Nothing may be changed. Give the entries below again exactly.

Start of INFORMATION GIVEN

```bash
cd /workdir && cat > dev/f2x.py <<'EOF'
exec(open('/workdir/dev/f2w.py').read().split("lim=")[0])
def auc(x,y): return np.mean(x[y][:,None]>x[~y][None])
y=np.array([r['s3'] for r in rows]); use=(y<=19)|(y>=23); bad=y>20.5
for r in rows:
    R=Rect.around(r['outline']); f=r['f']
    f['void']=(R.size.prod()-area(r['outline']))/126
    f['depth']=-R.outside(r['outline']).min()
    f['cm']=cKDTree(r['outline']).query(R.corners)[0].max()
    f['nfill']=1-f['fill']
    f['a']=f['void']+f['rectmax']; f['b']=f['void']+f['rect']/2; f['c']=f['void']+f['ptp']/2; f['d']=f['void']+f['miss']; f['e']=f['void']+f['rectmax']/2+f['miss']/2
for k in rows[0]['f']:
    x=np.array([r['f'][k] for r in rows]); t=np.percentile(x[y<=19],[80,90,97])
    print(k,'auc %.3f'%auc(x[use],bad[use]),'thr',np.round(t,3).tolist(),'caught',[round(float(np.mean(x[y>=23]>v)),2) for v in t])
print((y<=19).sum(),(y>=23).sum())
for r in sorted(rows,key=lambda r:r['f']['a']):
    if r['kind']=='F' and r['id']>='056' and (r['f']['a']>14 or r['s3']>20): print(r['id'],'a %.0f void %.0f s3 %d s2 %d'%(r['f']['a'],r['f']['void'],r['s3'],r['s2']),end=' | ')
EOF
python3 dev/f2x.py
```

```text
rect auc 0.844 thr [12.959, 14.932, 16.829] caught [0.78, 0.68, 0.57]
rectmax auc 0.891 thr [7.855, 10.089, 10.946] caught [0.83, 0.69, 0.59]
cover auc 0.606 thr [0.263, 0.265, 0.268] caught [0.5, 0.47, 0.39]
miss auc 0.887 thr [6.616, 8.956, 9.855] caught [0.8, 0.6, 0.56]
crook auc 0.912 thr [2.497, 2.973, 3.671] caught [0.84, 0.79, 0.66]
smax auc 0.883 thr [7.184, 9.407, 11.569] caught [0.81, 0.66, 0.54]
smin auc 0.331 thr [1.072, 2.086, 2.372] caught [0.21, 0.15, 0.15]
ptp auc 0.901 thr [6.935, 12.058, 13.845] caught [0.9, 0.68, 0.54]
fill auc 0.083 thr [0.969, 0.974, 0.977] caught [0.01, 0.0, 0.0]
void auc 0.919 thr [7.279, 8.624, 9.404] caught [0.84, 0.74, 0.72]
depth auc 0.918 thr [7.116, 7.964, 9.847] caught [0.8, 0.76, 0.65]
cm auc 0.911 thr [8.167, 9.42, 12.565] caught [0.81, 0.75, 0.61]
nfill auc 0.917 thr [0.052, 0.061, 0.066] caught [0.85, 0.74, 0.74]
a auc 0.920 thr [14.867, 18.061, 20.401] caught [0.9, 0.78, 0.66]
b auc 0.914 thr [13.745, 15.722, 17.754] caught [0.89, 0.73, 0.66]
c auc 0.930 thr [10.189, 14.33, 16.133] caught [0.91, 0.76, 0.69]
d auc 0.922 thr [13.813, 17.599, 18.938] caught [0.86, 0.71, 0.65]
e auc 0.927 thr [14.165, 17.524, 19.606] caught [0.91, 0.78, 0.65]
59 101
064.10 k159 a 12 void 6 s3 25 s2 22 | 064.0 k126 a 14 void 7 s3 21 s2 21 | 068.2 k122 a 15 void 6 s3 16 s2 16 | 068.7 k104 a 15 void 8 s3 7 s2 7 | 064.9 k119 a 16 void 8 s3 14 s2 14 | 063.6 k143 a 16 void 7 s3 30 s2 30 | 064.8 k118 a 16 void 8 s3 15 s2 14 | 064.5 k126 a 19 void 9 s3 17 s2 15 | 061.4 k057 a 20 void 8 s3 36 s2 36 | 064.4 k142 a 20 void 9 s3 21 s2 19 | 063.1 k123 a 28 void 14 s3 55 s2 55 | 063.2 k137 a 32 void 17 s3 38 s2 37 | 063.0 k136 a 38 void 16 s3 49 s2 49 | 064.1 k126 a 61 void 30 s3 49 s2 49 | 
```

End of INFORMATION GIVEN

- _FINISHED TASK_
```bash
cd /workdir && cat > dev/f2x.py <<'EOF'
exec(open('/workdir/dev/f2w.py').read().split("lim=")[0])
def auc(x,y): return np.mean(x[y][:,None]>x[~y][None])
y=np.array([r['s3'] for r in rows]); use=(y<=19)|(y>=23); bad=y>20.5
for r in rows:
    R=Rect.around(r['outline']); f=r['f']
    f['void']=(R.size.prod()-area(r['outline']))/126
    f['depth']=-R.outside(r['outline']).min()
    f['cm']=cKDTree(r['outline']).query(R.corners)[0].max()
    f['nfill']=1-f['fill']
    f['a']=f['void']+f['rectmax']; f['b']=f['void']+f['rect']/2; f['c']=f['void']+f['ptp']/2; f['d']=f['void']+f['miss']; f['e']=f['void']+f['rectmax']/2+f['miss']/2
for k in rows[0]['f']:
    x=np.array([r['f'][k] for r in rows]); t=np.percentile(x[y<=19],[80,90,97])
    print(k,'auc %.3f'%auc(x[use],bad[use]),'thr',np.round(t,3).tolist(),'caught',[round(float(np.mean(x[y>=23]>v)),2) for v in t])
print((y<=19).sum(),(y>=23).sum())
for r in sorted(rows,key=lambda r:r['f']['a']):
    if r['kind']=='F' and r['id']>='056' and (r['f']['a']>14 or r['s3']>20): print(r['id'],'a %.0f void %.0f s3 %d s2 %d'%(r['f']['a'],r['f']['void'],r['s3'],r['s2']),end=' | ')
EOF
python3 dev/f2x.py
```

```text
rect auc 0.844 thr [12.959, 14.932, 16.829] caught [0.78, 0.68, 0.57]
rectmax auc 0.891 thr [7.855, 10.089, 10.946] caught [0.83, 0.69, 0.59]
cover auc 0.606 thr [0.263, 0.265, 0.268] caught [0.5, 0.47, 0.39]
miss auc 0.887 thr [6.616, 8.956, 9.855] caught [0.8, 0.6, 0.56]
crook auc 0.912 thr [2.497, 2.973, 3.671] caught [0.84, 0.79, 0.66]
smax auc 0.883 thr [7.184, 9.407, 11.569] caught [0.81, 0.66, 0.54]
smin auc 0.331 thr [1.072, 2.086, 2.372] caught [0.21, 0.15, 0.15]
ptp auc 0.901 thr [6.935, 12.058, 13.845] caught [0.9, 0.68, 0.54]
fill auc 0.083 thr [0.969, 0.974, 0.977] caught [0.01, 0.0, 0.0]
void auc 0.919 thr [7.279, 8.624, 9.404] caught [0.84, 0.74, 0.72]
depth auc 0.918 thr [7.116, 7.964, 9.847] caught [0.8, 0.76, 0.65]
cm auc 0.911 thr [8.167, 9.42, 12.565] caught [0.81, 0.75, 0.61]
nfill auc 0.917 thr [0.052, 0.061, 0.066] caught [0.85, 0.74, 0.74]
a auc 0.920 thr [14.867, 18.061, 20.401] caught [0.9, 0.78, 0.66]
b auc 0.914 thr [13.745, 15.722, 17.754] caught [0.89, 0.73, 0.66]
c auc 0.930 thr [10.189, 14.33, 16.133] caught [0.91, 0.76, 0.69]
d auc 0.922 thr [13.813, 17.599, 18.938] caught [0.86, 0.71, 0.65]
e auc 0.927 thr [14.165, 17.524, 19.606] caught [0.91, 0.78, 0.65]
59 101
064.10 k159 a 12 void 6 s3 25 s2 22 | 064.0 k126 a 14 void 7 s3 21 s2 21 | 068.2 k122 a 15 void 6 s3 16 s2 16 | 068.7 k104 a 15 void 8 s3 7 s2 7 | 064.9 k119 a 16 void 8 s3 14 s2 14 | 063.6 k143 a 16 void 7 s3 30 s2 30 | 064.8 k118 a 16 void 8 s3 15 s2 14 | 064.5 k126 a 19 void 9 s3 17 s2 15 | 061.4 k057 a 20 void 8 s3 36 s2 36 | 064.4 k142 a 20 void 9 s3 21 s2 19 | 063.1 k123 a 28 void 14 s3 55 s2 55 | 063.2 k137 a 32 void 17 s3 38 s2 37 | 063.0 k136 a 38 void 16 s3 49 s2 49 | 064.1 k126 a 61 void 30 s3 49 s2 49 | 
```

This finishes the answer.